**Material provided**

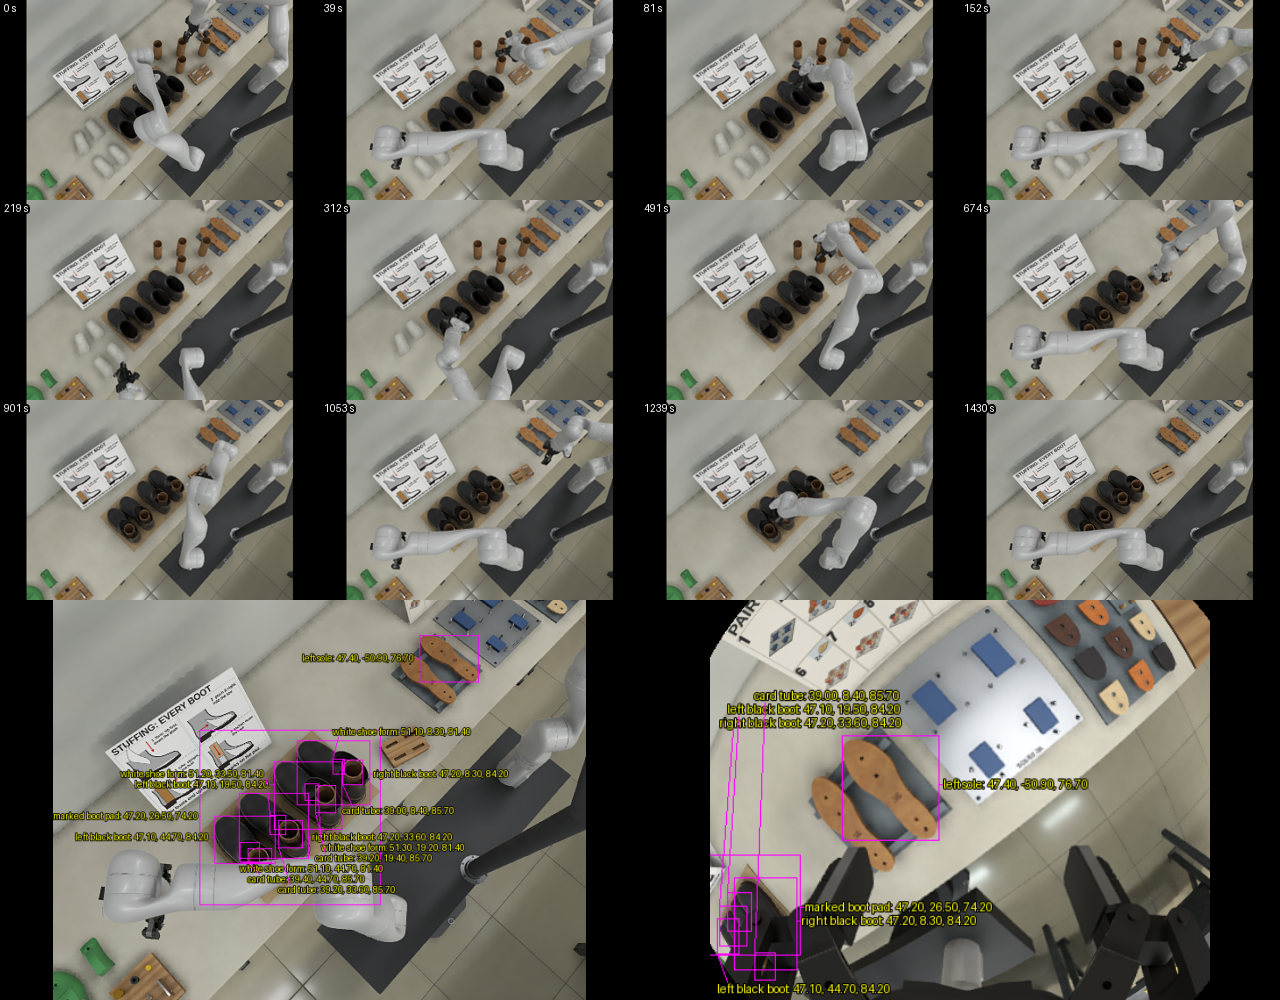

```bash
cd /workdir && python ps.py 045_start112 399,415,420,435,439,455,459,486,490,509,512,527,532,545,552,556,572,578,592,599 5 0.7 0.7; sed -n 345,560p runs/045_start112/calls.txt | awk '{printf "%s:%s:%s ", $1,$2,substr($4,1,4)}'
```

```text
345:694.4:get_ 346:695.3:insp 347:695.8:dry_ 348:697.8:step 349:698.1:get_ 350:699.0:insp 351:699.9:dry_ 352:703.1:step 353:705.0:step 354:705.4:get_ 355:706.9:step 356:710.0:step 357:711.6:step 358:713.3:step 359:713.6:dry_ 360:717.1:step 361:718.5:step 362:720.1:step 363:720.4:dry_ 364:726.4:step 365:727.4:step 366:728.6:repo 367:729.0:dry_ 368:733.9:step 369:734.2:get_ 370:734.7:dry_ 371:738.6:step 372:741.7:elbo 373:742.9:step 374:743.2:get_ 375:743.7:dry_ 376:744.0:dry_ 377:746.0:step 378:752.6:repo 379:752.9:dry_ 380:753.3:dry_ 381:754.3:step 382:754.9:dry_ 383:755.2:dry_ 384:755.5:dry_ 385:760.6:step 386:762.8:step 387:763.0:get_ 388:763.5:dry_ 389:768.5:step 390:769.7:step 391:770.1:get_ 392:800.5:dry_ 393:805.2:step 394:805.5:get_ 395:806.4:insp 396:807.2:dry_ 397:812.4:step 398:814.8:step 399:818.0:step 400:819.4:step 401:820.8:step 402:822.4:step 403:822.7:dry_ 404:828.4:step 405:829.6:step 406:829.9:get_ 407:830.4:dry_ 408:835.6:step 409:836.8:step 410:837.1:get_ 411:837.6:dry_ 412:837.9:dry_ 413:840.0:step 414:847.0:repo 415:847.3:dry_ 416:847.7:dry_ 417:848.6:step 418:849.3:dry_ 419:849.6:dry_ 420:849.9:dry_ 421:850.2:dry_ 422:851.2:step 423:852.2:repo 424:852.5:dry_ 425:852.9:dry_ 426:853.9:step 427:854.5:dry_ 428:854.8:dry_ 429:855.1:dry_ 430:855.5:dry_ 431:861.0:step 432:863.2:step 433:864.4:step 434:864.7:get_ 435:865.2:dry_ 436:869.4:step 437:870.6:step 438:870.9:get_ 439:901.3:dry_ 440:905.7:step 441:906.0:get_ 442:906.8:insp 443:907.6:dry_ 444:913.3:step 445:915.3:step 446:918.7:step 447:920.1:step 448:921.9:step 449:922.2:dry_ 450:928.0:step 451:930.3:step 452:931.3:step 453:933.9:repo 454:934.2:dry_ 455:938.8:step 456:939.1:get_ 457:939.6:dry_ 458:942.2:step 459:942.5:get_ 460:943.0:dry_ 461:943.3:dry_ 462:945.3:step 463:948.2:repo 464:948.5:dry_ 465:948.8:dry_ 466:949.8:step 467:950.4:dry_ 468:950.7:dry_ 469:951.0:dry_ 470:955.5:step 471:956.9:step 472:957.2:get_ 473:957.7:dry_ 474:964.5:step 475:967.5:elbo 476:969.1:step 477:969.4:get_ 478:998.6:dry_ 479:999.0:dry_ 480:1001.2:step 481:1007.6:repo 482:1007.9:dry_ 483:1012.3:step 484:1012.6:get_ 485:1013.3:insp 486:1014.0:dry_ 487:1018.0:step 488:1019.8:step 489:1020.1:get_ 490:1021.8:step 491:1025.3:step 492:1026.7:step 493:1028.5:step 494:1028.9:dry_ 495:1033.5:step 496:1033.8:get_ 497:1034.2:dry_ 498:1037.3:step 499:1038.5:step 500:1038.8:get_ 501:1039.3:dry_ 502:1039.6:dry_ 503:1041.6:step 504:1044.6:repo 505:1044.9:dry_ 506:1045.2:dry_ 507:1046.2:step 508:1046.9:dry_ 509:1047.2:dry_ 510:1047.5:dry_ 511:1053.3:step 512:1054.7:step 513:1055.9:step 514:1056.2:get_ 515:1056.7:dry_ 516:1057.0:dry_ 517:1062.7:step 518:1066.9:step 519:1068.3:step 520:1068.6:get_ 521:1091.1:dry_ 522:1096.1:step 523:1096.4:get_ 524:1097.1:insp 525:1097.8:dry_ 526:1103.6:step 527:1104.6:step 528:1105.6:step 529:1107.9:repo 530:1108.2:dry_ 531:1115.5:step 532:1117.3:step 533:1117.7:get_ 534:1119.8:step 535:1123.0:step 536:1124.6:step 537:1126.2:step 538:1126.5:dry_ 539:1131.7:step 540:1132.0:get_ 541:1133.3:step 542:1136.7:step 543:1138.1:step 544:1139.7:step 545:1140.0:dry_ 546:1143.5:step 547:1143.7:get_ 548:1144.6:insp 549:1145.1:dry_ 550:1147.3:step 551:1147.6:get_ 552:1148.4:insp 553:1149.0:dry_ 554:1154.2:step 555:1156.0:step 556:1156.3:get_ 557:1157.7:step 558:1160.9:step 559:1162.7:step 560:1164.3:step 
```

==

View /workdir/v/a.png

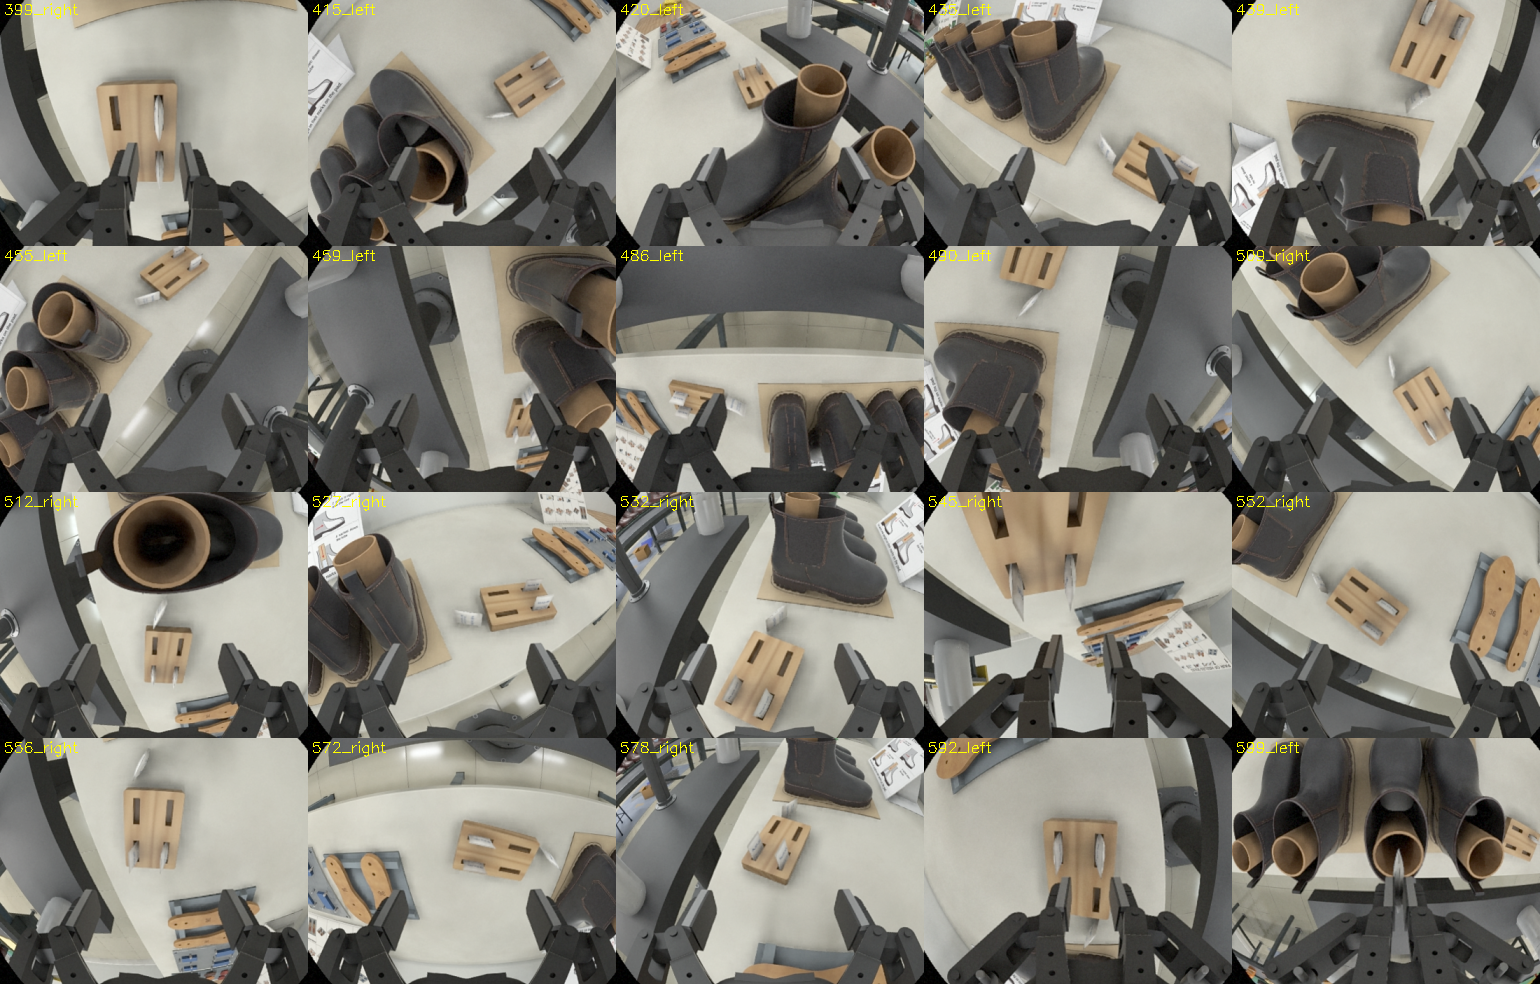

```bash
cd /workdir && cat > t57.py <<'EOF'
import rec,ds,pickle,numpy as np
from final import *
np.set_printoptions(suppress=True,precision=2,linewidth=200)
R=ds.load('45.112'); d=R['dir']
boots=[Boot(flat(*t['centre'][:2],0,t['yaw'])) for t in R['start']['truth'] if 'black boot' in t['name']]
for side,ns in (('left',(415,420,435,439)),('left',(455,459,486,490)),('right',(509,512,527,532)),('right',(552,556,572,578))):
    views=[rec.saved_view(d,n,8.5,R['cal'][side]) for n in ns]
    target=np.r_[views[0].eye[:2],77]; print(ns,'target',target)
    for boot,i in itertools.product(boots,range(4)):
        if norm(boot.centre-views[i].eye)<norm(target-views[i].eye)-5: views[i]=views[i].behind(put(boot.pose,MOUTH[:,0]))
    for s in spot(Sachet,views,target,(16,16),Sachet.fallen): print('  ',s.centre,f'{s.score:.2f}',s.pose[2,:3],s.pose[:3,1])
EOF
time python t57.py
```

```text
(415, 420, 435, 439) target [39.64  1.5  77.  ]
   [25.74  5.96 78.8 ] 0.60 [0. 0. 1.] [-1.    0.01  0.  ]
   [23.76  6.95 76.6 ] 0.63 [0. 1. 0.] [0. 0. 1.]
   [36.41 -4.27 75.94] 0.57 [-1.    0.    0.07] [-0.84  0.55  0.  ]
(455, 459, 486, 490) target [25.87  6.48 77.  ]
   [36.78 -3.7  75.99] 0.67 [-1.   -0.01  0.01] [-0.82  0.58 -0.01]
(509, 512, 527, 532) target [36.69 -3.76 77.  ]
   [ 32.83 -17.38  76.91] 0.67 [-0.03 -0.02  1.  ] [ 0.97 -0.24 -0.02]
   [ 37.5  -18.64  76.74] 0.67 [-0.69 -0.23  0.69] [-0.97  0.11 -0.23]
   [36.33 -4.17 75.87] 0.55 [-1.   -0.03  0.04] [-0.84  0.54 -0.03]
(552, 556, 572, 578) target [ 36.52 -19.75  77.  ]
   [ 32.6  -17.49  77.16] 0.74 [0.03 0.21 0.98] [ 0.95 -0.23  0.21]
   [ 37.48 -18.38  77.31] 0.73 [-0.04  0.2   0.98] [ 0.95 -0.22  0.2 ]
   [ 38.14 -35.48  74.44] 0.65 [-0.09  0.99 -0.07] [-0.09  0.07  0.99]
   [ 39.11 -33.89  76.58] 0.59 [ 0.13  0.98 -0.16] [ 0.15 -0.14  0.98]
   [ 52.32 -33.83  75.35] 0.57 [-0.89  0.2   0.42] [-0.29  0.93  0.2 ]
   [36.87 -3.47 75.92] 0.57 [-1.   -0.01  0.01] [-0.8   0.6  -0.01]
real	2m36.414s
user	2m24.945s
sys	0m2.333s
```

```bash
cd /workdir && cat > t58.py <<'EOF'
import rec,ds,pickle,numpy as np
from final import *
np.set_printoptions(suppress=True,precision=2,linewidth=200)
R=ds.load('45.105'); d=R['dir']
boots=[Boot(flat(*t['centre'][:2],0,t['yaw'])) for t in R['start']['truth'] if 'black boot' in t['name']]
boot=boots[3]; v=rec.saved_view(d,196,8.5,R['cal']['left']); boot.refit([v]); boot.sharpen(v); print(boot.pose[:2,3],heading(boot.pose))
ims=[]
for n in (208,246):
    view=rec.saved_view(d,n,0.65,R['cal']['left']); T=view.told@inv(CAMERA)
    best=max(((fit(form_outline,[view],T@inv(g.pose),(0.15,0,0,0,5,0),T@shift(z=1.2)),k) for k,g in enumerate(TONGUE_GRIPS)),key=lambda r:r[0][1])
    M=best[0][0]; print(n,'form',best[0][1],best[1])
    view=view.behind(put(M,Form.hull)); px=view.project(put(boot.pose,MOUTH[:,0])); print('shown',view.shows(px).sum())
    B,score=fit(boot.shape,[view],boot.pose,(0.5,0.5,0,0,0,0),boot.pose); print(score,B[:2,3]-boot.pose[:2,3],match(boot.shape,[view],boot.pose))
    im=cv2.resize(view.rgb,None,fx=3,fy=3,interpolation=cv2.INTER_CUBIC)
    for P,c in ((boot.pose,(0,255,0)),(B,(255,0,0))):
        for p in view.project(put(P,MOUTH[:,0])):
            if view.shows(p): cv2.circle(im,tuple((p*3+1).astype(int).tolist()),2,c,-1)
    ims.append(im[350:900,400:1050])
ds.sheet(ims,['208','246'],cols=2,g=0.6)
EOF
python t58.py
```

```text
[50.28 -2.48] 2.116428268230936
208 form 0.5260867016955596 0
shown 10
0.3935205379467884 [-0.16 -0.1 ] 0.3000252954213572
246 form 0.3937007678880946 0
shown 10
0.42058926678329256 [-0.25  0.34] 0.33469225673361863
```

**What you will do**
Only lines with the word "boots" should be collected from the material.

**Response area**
boots=[Boot(flat(*t['centre'][:2],0,t['yaw'])) for t in R['start']['truth'] if 'black boot' in t['name']]
    for boot,i in itertools.product(boots,range(4)):
boots=[Boot(flat(*t['centre'][:2],0,t['yaw'])) for t in R['start']['truth'] if 'black boot' in t['name']]
boot=boots[3]; v=rec.saved_view(d,196,8.5,R['cal']['left']); boot.refit([v]); boot.sharpen(v); print(boot.pose[:2,3],heading(boot.pose))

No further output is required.